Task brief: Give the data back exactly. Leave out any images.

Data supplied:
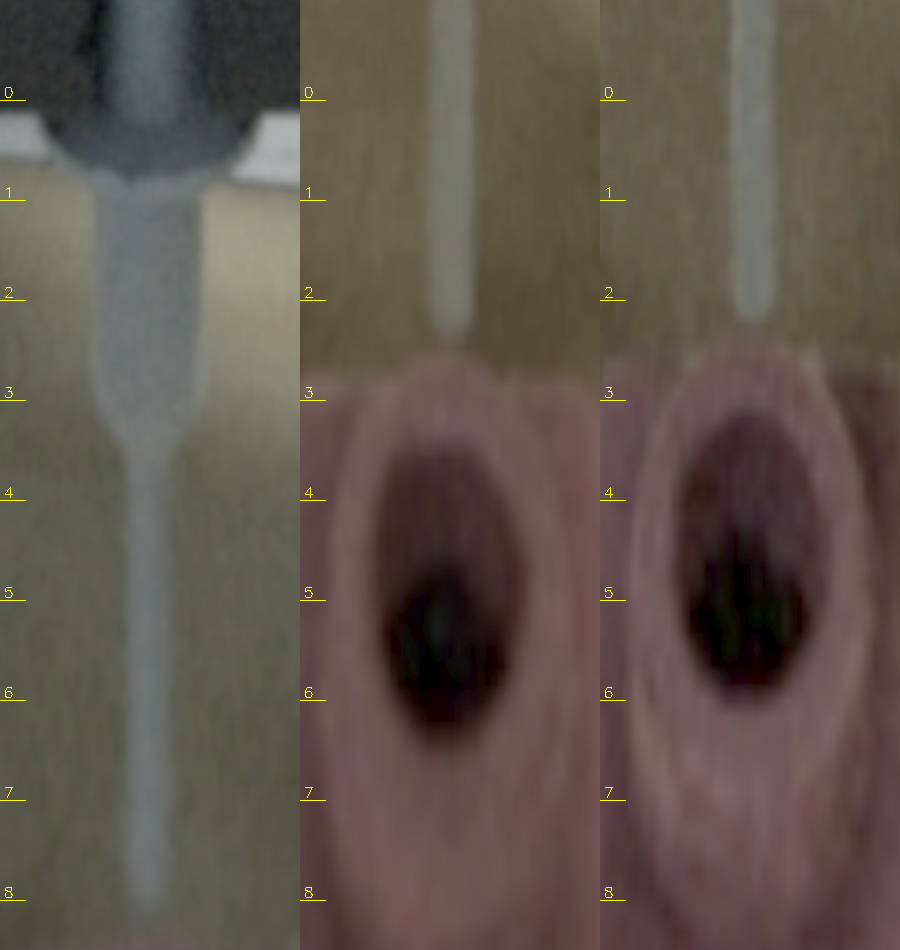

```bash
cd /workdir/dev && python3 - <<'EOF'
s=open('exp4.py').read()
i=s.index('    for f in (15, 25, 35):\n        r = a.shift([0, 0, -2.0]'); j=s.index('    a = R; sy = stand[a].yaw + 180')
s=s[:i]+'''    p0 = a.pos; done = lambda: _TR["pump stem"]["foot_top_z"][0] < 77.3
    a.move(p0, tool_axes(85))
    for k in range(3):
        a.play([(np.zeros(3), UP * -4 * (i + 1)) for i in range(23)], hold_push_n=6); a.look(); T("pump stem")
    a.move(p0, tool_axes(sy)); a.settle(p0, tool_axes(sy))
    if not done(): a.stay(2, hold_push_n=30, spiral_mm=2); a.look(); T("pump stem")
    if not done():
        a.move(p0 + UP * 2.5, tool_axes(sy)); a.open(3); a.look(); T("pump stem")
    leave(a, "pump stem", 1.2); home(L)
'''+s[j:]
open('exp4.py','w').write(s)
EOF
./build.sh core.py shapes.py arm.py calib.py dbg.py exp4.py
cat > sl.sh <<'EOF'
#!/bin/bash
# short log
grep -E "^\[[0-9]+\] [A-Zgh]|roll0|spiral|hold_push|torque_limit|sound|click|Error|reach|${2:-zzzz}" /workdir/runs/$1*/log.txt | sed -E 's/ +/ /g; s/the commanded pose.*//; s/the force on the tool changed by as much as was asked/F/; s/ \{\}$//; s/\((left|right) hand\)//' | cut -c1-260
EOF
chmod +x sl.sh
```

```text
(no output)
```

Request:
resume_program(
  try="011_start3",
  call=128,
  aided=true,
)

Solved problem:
```bash
cd /workdir/dev && python3 - <<'EOF'
s=open('exp4.py').read()
i=s.index('    for f in (15, 25, 35):\n        r = a.shift([0, 0, -2.0]'); j=s.index('    a = R; sy = stand[a].yaw + 180')
s=s[:i]+'''    p0 = a.pos; done = lambda: _TR["pump stem"]["foot_top_z"][0] < 77.3
    a.move(p0, tool_axes(85))
    for k in range(3):
        a.play([(np.zeros(3), UP * -4 * (i + 1)) for i in range(23)], hold_push_n=6); a.look(); T("pump stem")
    a.move(p0, tool_axes(sy)); a.settle(p0, tool_axes(sy))
    if not done(): a.stay(2, hold_push_n=30, spiral_mm=2); a.look(); T("pump stem")
    if not done():
        a.move(p0 + UP * 2.5, tool_axes(sy)); a.open(3); a.look(); T("pump stem")
    leave(a, "pump stem", 1.2); home(L)
'''+s[j:]
open('exp4.py','w').write(s)
EOF
./build.sh core.py shapes.py arm.py calib.py dbg.py exp4.py
cat > sl.sh <<'EOF'
#!/bin/bash
# short log
grep -E "^\[[0-9]+\] [A-Zgh]|roll0|spiral|hold_push|torque_limit|sound|click|Error|reach|${2:-zzzz}" /workdir/runs/$1*/log.txt | sed -E 's/ +/ /g; s/the commanded pose.*//; s/the force on the tool changed by as much as was asked/F/; s/ \{\}$//; s/\((left|right) hand\)//' | cut -c1-260
EOF
chmod +x sl.sh
```

```text
(no output)
```

Request:
resume_program(
  try="011_start3",
  call=128,
  aided=true,
)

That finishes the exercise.